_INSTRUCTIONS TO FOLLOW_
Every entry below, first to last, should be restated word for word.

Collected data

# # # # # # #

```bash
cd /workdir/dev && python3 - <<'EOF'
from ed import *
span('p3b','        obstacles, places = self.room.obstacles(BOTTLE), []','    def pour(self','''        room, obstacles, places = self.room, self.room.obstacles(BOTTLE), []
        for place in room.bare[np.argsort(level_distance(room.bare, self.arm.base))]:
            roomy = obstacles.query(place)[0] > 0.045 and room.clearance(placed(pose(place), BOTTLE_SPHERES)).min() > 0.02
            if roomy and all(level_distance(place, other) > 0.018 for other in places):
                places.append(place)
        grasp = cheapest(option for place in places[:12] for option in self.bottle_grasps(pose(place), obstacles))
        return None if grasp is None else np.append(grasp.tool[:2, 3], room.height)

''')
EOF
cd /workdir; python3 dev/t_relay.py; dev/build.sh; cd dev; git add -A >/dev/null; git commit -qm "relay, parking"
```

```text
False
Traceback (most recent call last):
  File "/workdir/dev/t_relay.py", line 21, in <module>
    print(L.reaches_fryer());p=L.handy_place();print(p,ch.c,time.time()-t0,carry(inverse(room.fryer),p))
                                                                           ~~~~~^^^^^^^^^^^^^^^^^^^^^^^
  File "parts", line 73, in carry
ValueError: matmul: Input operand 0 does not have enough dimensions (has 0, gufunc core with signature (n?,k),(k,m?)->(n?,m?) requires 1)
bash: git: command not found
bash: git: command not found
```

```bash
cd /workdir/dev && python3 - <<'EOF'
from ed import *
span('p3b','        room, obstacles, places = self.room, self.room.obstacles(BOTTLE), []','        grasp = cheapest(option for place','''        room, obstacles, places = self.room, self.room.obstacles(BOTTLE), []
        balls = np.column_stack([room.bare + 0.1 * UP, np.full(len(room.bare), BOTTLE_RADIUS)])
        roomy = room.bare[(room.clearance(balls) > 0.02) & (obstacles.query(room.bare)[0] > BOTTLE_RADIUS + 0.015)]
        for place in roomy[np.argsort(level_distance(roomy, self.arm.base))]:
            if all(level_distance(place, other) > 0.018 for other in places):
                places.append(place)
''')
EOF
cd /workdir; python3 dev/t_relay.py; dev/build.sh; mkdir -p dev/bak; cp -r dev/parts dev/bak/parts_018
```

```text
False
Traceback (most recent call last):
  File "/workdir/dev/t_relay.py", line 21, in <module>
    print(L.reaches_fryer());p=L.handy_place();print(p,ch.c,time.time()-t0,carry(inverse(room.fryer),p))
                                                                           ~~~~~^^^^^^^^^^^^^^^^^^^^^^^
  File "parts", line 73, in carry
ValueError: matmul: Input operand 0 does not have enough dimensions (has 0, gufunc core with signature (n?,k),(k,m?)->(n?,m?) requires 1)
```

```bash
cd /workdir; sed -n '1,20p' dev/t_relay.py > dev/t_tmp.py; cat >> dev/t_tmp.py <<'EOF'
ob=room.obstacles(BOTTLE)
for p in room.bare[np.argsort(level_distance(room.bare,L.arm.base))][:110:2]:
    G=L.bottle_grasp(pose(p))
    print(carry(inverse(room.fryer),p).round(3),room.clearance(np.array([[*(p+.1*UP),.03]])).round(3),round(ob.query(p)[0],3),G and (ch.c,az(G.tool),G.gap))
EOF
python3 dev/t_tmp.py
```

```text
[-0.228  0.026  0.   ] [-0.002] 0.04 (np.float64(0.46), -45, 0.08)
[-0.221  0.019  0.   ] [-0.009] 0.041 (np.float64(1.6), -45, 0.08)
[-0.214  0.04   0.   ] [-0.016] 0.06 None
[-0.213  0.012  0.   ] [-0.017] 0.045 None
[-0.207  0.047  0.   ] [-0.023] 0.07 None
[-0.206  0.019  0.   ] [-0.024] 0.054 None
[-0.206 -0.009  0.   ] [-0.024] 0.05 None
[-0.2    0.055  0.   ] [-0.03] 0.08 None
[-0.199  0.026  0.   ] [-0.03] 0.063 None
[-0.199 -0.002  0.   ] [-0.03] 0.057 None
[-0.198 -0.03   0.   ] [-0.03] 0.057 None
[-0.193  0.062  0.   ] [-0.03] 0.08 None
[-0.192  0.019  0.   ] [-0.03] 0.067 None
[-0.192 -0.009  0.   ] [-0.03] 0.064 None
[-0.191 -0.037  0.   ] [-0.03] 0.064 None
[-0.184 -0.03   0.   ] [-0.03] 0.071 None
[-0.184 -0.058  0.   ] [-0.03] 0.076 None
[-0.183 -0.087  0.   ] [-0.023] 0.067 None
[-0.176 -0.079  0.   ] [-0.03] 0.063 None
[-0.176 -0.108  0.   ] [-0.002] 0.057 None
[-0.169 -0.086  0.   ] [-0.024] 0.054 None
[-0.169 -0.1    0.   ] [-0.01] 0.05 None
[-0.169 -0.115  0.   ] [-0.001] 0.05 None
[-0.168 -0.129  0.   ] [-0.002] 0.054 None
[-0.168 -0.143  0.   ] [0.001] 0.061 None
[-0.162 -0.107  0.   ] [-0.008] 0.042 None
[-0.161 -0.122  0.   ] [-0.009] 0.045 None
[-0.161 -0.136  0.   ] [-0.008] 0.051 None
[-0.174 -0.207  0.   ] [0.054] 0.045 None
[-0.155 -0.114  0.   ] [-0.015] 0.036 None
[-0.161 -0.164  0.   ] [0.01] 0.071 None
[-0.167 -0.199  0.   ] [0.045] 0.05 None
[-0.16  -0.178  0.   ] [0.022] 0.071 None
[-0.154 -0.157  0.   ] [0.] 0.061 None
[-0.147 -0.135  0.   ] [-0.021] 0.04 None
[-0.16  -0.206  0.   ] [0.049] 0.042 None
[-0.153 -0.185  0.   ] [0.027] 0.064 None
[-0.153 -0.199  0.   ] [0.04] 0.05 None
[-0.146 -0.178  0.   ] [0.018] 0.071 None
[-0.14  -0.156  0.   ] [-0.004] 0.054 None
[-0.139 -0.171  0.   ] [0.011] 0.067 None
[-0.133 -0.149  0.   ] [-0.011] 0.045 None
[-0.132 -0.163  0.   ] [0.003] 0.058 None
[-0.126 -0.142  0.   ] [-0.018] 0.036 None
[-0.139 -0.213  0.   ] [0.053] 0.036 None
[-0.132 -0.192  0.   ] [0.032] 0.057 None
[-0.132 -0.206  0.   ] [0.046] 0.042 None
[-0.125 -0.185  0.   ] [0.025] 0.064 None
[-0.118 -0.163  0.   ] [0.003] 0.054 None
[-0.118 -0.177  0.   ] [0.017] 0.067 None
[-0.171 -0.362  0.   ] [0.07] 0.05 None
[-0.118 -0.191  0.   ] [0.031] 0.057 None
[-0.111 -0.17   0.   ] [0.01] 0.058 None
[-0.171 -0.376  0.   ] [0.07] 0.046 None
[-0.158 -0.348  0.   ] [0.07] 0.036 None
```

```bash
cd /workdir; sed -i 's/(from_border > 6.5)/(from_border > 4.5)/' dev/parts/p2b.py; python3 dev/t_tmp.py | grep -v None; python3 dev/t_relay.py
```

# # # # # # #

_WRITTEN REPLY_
```bash
cd /workdir/dev && python3 - <<'EOF'
from ed import *
span('p3b','        obstacles, places = self.room.obstacles(BOTTLE), []','    def pour(self','''        room, obstacles, places = self.room, self.room.obstacles(BOTTLE), []
        for place in room.bare[np.argsort(level_distance(room.bare, self.arm.base))]:
            roomy = obstacles.query(place)[0] > 0.045 and room.clearance(placed(pose(place), BOTTLE_SPHERES)).min() > 0.02
            if roomy and all(level_distance(place, other) > 0.018 for other in places):
                places.append(place)
        grasp = cheapest(option for place in places[:12] for option in self.bottle_grasps(pose(place), obstacles))
        return None if grasp is None else np.append(grasp.tool[:2, 3], room.height)

''')
EOF
cd /workdir; python3 dev/t_relay.py; dev/build.sh; cd dev; git add -A >/dev/null; git commit -qm "relay, parking"
```

```text
False
Traceback (most recent call last):
  File "/workdir/dev/t_relay.py", line 21, in <module>
    print(L.reaches_fryer());p=L.handy_place();print(p,ch.c,time.time()-t0,carry(inverse(room.fryer),p))
                                                                           ~~~~~^^^^^^^^^^^^^^^^^^^^^^^
  File "parts", line 73, in carry
ValueError: matmul: Input operand 0 does not have enough dimensions (has 0, gufunc core with signature (n?,k),(k,m?)->(n?,m?) requires 1)
bash: git: command not found
bash: git: command not found
```

```bash
cd /workdir/dev && python3 - <<'EOF'
from ed import *
span('p3b','        room, obstacles, places = self.room, self.room.obstacles(BOTTLE), []','        grasp = cheapest(option for place','''        room, obstacles, places = self.room, self.room.obstacles(BOTTLE), []
        balls = np.column_stack([room.bare + 0.1 * UP, np.full(len(room.bare), BOTTLE_RADIUS)])
        roomy = room.bare[(room.clearance(balls) > 0.02) & (obstacles.query(room.bare)[0] > BOTTLE_RADIUS + 0.015)]
        for place in roomy[np.argsort(level_distance(roomy, self.arm.base))]:
            if all(level_distance(place, other) > 0.018 for other in places):
                places.append(place)
''')
EOF
cd /workdir; python3 dev/t_relay.py; dev/build.sh; mkdir -p dev/bak; cp -r dev/parts dev/bak/parts_018
```

```text
False
Traceback (most recent call last):
  File "/workdir/dev/t_relay.py", line 21, in <module>
    print(L.reaches_fryer());p=L.handy_place();print(p,ch.c,time.time()-t0,carry(inverse(room.fryer),p))
                                                                           ~~~~~^^^^^^^^^^^^^^^^^^^^^^^
  File "parts", line 73, in carry
ValueError: matmul: Input operand 0 does not have enough dimensions (has 0, gufunc core with signature (n?,k),(k,m?)->(n?,m?) requires 1)
```

```bash
cd /workdir; sed -n '1,20p' dev/t_relay.py > dev/t_tmp.py; cat >> dev/t_tmp.py <<'EOF'
ob=room.obstacles(BOTTLE)
for p in room.bare[np.argsort(level_distance(room.bare,L.arm.base))][:110:2]:
    G=L.bottle_grasp(pose(p))
    print(carry(inverse(room.fryer),p).round(3),room.clearance(np.array([[*(p+.1*UP),.03]])).round(3),round(ob.query(p)[0],3),G and (ch.c,az(G.tool),G.gap))
EOF
python3 dev/t_tmp.py
```

```text
[-0.228  0.026  0.   ] [-0.002] 0.04 (np.float64(0.46), -45, 0.08)
[-0.221  0.019  0.   ] [-0.009] 0.041 (np.float64(1.6), -45, 0.08)
[-0.214  0.04   0.   ] [-0.016] 0.06 None
[-0.213  0.012  0.   ] [-0.017] 0.045 None
[-0.207  0.047  0.   ] [-0.023] 0.07 None
[-0.206  0.019  0.   ] [-0.024] 0.054 None
[-0.206 -0.009  0.   ] [-0.024] 0.05 None
[-0.2    0.055  0.   ] [-0.03] 0.08 None
[-0.199  0.026  0.   ] [-0.03] 0.063 None
[-0.199 -0.002  0.   ] [-0.03] 0.057 None
[-0.198 -0.03   0.   ] [-0.03] 0.057 None
[-0.193  0.062  0.   ] [-0.03] 0.08 None
[-0.192  0.019  0.   ] [-0.03] 0.067 None
[-0.192 -0.009  0.   ] [-0.03] 0.064 None
[-0.191 -0.037  0.   ] [-0.03] 0.064 None
[-0.184 -0.03   0.   ] [-0.03] 0.071 None
[-0.184 -0.058  0.   ] [-0.03] 0.076 None
[-0.183 -0.087  0.   ] [-0.023] 0.067 None
[-0.176 -0.079  0.   ] [-0.03] 0.063 None
[-0.176 -0.108  0.   ] [-0.002] 0.057 None
[-0.169 -0.086  0.   ] [-0.024] 0.054 None
[-0.169 -0.1    0.   ] [-0.01] 0.05 None
[-0.169 -0.115  0.   ] [-0.001] 0.05 None
[-0.168 -0.129  0.   ] [-0.002] 0.054 None
[-0.168 -0.143  0.   ] [0.001] 0.061 None
[-0.162 -0.107  0.   ] [-0.008] 0.042 None
[-0.161 -0.122  0.   ] [-0.009] 0.045 None
[-0.161 -0.136  0.   ] [-0.008] 0.051 None
[-0.174 -0.207  0.   ] [0.054] 0.045 None
[-0.155 -0.114  0.   ] [-0.015] 0.036 None
[-0.161 -0.164  0.   ] [0.01] 0.071 None
[-0.167 -0.199  0.   ] [0.045] 0.05 None
[-0.16  -0.178  0.   ] [0.022] 0.071 None
[-0.154 -0.157  0.   ] [0.] 0.061 None
[-0.147 -0.135  0.   ] [-0.021] 0.04 None
[-0.16  -0.206  0.   ] [0.049] 0.042 None
[-0.153 -0.185  0.   ] [0.027] 0.064 None
[-0.153 -0.199  0.   ] [0.04] 0.05 None
[-0.146 -0.178  0.   ] [0.018] 0.071 None
[-0.14  -0.156  0.   ] [-0.004] 0.054 None
[-0.139 -0.171  0.   ] [0.011] 0.067 None
[-0.133 -0.149  0.   ] [-0.011] 0.045 None
[-0.132 -0.163  0.   ] [0.003] 0.058 None
[-0.126 -0.142  0.   ] [-0.018] 0.036 None
[-0.139 -0.213  0.   ] [0.053] 0.036 None
[-0.132 -0.192  0.   ] [0.032] 0.057 None
[-0.132 -0.206  0.   ] [0.046] 0.042 None
[-0.125 -0.185  0.   ] [0.025] 0.064 None
[-0.118 -0.163  0.   ] [0.003] 0.054 None
[-0.118 -0.177  0.   ] [0.017] 0.067 None
[-0.171 -0.362  0.   ] [0.07] 0.05 None
[-0.118 -0.191  0.   ] [0.031] 0.057 None
[-0.111 -0.17   0.   ] [0.01] 0.058 None
[-0.171 -0.376  0.   ] [0.07] 0.046 None
[-0.158 -0.348  0.   ] [0.07] 0.036 None
```

```bash
cd /workdir; sed -i 's/(from_border > 6.5)/(from_border > 4.5)/' dev/parts/p2b.py; python3 dev/t_tmp.py | grep -v None; python3 dev/t_relay.py
```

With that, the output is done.